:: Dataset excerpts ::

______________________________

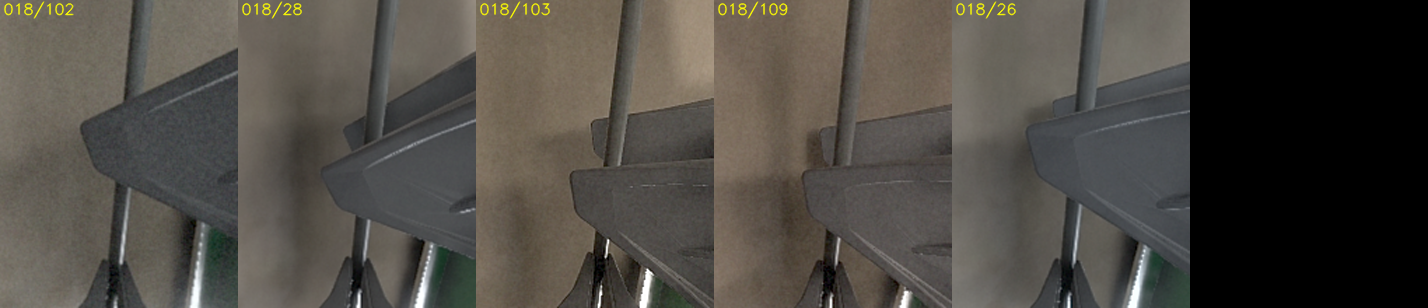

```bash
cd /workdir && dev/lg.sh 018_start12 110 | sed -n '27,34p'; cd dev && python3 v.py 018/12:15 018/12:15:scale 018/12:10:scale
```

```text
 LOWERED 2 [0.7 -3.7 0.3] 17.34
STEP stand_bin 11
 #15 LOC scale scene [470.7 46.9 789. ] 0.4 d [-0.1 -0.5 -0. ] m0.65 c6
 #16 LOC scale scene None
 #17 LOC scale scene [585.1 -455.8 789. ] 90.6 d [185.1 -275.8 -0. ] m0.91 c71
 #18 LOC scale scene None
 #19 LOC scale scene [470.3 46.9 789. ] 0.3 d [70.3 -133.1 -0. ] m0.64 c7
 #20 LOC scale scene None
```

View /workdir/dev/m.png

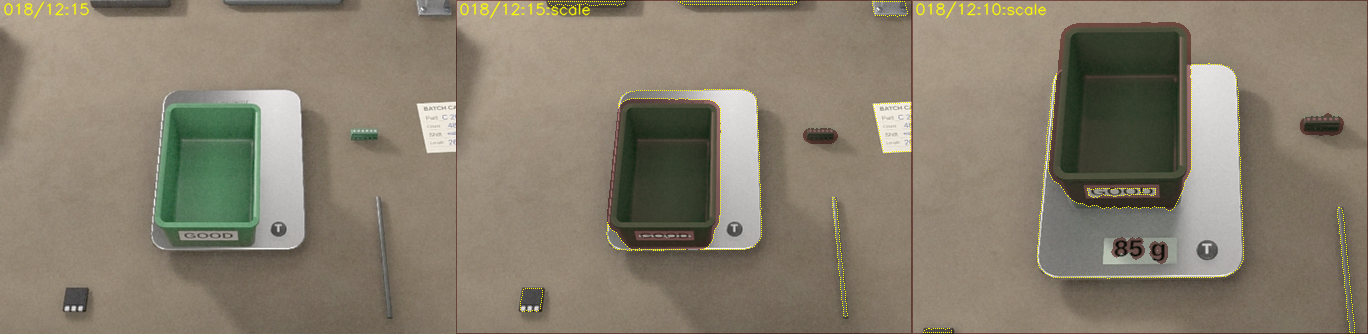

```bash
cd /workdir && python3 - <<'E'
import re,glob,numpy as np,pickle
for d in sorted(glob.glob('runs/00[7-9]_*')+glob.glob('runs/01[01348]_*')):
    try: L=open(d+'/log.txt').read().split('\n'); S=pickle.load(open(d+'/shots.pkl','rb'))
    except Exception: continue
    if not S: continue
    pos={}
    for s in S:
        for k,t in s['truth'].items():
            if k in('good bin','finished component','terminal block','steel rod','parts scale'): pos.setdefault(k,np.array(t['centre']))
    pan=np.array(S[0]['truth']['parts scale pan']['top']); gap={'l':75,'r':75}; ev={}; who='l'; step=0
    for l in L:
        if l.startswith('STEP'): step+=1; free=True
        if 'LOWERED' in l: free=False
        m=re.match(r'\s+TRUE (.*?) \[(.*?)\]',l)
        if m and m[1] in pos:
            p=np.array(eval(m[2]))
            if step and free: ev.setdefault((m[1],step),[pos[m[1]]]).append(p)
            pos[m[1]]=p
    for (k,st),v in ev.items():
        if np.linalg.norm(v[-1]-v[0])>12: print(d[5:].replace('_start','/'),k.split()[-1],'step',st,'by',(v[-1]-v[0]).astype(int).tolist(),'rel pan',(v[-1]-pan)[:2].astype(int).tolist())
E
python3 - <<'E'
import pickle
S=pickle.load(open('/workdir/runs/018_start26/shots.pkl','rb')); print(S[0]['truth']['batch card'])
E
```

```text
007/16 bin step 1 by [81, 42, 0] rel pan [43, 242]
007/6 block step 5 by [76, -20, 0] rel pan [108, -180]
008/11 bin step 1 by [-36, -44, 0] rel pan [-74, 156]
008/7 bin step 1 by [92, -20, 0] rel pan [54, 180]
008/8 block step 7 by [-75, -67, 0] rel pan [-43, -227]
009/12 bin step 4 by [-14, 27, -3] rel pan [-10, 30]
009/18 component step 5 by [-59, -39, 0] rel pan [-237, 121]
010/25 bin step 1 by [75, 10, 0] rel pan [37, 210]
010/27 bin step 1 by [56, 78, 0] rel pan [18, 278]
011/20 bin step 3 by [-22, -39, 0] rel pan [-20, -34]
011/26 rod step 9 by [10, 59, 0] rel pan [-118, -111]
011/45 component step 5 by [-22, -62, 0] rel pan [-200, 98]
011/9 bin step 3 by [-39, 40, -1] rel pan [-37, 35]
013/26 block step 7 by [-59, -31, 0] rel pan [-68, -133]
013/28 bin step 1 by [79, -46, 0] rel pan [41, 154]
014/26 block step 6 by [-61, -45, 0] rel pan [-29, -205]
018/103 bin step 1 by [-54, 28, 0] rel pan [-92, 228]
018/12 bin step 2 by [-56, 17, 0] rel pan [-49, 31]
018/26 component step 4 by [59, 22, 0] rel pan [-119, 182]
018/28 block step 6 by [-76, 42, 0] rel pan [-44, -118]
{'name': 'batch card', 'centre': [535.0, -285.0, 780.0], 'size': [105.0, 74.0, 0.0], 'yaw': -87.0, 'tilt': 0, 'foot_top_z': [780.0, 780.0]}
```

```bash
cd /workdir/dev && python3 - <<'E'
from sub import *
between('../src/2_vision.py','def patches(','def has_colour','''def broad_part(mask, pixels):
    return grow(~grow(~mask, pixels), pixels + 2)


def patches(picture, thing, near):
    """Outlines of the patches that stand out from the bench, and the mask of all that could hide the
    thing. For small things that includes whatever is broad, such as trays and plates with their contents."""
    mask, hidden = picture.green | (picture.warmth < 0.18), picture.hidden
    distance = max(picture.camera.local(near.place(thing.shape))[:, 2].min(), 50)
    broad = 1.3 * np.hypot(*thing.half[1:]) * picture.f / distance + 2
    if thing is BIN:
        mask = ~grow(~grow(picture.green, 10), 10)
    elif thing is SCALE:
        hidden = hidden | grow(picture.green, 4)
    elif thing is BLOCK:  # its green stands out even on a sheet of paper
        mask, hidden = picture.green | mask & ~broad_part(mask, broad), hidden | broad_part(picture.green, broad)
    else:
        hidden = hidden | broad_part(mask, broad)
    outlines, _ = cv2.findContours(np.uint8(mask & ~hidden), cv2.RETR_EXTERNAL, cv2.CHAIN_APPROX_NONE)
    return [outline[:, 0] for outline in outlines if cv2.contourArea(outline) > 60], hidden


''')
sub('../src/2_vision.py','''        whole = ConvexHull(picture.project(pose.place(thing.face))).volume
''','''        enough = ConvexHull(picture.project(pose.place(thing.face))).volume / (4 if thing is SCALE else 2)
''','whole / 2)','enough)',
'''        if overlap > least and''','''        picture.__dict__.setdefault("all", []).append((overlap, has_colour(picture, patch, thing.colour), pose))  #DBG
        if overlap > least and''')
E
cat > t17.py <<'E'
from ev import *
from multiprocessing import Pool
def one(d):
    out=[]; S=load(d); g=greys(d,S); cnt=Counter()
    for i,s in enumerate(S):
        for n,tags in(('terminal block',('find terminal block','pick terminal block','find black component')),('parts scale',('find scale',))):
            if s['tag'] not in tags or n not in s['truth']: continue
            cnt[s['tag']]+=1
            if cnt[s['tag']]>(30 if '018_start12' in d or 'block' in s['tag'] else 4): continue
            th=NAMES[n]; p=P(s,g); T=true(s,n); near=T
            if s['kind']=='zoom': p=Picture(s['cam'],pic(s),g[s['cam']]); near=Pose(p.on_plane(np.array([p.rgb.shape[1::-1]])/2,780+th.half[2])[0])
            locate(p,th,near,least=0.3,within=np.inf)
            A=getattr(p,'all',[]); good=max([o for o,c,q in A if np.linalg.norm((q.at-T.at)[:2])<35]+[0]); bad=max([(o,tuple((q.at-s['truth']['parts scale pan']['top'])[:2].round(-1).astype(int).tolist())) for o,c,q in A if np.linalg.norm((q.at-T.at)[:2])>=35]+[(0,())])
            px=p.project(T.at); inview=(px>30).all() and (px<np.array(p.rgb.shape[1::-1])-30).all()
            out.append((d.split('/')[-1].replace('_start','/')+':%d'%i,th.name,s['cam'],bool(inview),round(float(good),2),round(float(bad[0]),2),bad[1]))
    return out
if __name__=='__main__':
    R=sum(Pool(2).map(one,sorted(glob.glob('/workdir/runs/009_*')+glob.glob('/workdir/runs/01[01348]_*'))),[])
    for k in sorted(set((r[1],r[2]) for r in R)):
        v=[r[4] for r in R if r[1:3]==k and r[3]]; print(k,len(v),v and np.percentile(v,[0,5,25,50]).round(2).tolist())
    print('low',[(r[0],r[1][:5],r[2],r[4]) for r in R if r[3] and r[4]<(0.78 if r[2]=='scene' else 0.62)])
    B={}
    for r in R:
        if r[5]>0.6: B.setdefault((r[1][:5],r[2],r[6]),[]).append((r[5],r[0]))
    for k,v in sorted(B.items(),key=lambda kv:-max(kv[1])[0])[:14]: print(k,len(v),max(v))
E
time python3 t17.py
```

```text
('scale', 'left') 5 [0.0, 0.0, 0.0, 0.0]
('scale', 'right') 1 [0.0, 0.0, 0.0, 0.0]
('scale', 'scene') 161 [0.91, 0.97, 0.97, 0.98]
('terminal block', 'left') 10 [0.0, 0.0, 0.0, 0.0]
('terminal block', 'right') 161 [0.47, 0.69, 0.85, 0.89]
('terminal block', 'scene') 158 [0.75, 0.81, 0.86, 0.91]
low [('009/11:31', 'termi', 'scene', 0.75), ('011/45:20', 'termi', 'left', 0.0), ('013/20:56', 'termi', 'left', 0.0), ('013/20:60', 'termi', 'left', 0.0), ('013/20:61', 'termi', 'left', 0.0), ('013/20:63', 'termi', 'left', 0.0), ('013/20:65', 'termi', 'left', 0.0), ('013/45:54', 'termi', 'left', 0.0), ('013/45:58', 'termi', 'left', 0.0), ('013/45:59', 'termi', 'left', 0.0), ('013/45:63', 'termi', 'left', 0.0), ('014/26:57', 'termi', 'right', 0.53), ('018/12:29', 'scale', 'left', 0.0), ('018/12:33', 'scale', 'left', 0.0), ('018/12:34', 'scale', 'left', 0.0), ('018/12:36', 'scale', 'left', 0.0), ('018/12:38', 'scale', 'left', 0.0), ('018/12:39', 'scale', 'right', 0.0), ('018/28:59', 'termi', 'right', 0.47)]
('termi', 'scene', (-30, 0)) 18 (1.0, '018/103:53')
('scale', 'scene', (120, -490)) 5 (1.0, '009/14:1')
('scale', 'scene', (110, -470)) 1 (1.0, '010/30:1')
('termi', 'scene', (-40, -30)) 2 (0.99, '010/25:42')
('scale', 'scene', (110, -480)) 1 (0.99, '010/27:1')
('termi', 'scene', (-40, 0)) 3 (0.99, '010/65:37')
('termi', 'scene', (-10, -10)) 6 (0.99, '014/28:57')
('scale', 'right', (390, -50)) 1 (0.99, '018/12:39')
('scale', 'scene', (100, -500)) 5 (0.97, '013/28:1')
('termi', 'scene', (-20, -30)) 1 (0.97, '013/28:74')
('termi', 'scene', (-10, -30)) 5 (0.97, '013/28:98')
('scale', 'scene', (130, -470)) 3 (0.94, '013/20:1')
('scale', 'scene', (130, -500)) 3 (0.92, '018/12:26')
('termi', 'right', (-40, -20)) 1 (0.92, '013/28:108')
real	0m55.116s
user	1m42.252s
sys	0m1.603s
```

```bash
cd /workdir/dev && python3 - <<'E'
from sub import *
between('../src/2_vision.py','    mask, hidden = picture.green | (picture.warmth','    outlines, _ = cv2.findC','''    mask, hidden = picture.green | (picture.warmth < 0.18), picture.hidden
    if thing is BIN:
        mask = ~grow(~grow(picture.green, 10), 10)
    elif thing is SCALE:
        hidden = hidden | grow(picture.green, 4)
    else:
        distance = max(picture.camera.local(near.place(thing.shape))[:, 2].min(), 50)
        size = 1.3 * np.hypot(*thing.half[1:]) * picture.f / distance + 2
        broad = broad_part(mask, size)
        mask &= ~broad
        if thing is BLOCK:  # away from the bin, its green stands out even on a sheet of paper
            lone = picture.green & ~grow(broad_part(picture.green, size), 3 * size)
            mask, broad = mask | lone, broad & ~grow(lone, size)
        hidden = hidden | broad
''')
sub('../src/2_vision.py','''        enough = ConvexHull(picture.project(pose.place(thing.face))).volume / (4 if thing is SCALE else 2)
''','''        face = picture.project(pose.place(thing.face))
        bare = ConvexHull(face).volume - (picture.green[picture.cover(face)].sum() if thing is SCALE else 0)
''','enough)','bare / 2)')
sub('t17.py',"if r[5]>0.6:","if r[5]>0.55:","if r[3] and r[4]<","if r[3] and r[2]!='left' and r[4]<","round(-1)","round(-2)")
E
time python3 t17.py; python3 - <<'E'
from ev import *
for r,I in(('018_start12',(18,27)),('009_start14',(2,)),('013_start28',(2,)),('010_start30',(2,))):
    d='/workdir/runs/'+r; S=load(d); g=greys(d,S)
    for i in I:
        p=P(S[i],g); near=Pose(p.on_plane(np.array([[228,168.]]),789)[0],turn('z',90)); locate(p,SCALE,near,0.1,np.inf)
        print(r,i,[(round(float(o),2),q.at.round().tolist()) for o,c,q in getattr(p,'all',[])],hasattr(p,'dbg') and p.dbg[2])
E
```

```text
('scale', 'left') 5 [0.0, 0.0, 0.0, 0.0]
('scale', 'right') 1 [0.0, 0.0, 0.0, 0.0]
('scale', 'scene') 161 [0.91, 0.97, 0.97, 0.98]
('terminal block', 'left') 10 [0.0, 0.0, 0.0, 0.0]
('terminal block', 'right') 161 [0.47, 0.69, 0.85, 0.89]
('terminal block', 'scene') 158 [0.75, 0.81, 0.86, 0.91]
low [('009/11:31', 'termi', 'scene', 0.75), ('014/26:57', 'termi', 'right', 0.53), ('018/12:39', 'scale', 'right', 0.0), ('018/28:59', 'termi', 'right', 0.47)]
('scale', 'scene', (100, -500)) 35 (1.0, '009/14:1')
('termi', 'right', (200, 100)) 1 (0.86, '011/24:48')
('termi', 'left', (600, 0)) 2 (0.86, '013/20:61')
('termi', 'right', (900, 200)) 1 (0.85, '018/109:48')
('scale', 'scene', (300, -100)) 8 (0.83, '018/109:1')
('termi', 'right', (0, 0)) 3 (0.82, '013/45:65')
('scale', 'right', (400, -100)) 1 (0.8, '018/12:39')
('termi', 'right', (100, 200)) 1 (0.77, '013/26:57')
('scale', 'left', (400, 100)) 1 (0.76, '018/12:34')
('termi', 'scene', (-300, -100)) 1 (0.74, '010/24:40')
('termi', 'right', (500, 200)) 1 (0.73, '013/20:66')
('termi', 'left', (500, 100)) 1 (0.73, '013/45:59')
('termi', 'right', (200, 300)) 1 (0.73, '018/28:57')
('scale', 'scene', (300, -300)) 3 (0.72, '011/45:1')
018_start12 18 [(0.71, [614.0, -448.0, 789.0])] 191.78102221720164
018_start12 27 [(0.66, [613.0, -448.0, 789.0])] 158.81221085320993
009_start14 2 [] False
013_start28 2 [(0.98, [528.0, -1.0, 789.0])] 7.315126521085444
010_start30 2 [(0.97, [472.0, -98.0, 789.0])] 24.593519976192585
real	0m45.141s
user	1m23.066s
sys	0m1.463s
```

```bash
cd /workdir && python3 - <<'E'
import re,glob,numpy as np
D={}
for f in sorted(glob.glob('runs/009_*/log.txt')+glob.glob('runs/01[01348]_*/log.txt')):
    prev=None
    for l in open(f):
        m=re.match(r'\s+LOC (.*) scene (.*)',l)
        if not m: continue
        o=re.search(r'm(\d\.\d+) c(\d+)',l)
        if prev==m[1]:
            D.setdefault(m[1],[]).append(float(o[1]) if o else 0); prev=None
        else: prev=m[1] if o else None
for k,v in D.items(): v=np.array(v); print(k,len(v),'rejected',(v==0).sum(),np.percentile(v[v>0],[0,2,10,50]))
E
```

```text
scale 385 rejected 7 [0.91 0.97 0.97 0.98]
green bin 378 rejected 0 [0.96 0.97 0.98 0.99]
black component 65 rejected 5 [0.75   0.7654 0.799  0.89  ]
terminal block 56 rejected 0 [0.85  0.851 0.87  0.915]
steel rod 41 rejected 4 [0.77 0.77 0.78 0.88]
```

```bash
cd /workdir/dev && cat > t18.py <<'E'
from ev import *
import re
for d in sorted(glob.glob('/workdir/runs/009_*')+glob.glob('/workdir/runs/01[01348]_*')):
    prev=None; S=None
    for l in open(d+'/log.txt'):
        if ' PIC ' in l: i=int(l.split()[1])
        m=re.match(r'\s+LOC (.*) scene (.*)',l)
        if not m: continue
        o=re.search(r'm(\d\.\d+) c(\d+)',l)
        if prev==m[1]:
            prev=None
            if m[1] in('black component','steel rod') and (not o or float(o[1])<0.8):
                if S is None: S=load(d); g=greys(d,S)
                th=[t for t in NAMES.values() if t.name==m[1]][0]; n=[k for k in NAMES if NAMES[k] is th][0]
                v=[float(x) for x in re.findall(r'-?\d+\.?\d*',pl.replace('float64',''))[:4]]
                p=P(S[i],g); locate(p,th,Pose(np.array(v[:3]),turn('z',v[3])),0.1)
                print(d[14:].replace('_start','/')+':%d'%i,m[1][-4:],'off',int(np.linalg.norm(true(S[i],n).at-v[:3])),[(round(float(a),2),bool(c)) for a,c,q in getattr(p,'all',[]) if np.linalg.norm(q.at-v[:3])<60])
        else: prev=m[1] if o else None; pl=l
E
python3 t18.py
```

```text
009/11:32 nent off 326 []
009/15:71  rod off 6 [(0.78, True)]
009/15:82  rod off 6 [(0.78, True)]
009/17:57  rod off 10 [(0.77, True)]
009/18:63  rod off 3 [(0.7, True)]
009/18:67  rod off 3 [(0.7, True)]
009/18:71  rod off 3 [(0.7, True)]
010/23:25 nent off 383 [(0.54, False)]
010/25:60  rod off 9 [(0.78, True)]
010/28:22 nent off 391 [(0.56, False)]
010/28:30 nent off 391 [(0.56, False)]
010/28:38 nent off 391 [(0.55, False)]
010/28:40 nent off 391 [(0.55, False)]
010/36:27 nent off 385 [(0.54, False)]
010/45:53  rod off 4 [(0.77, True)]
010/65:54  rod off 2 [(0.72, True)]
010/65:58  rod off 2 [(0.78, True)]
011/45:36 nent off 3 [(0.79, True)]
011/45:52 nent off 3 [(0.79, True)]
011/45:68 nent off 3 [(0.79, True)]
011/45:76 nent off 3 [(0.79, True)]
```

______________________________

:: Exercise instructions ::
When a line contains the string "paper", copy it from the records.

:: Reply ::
    elif thing is BLOCK:  # its green stands out even on a sheet of paper
        if thing is BLOCK:  # away from the bin, its green stands out even on a sheet of paper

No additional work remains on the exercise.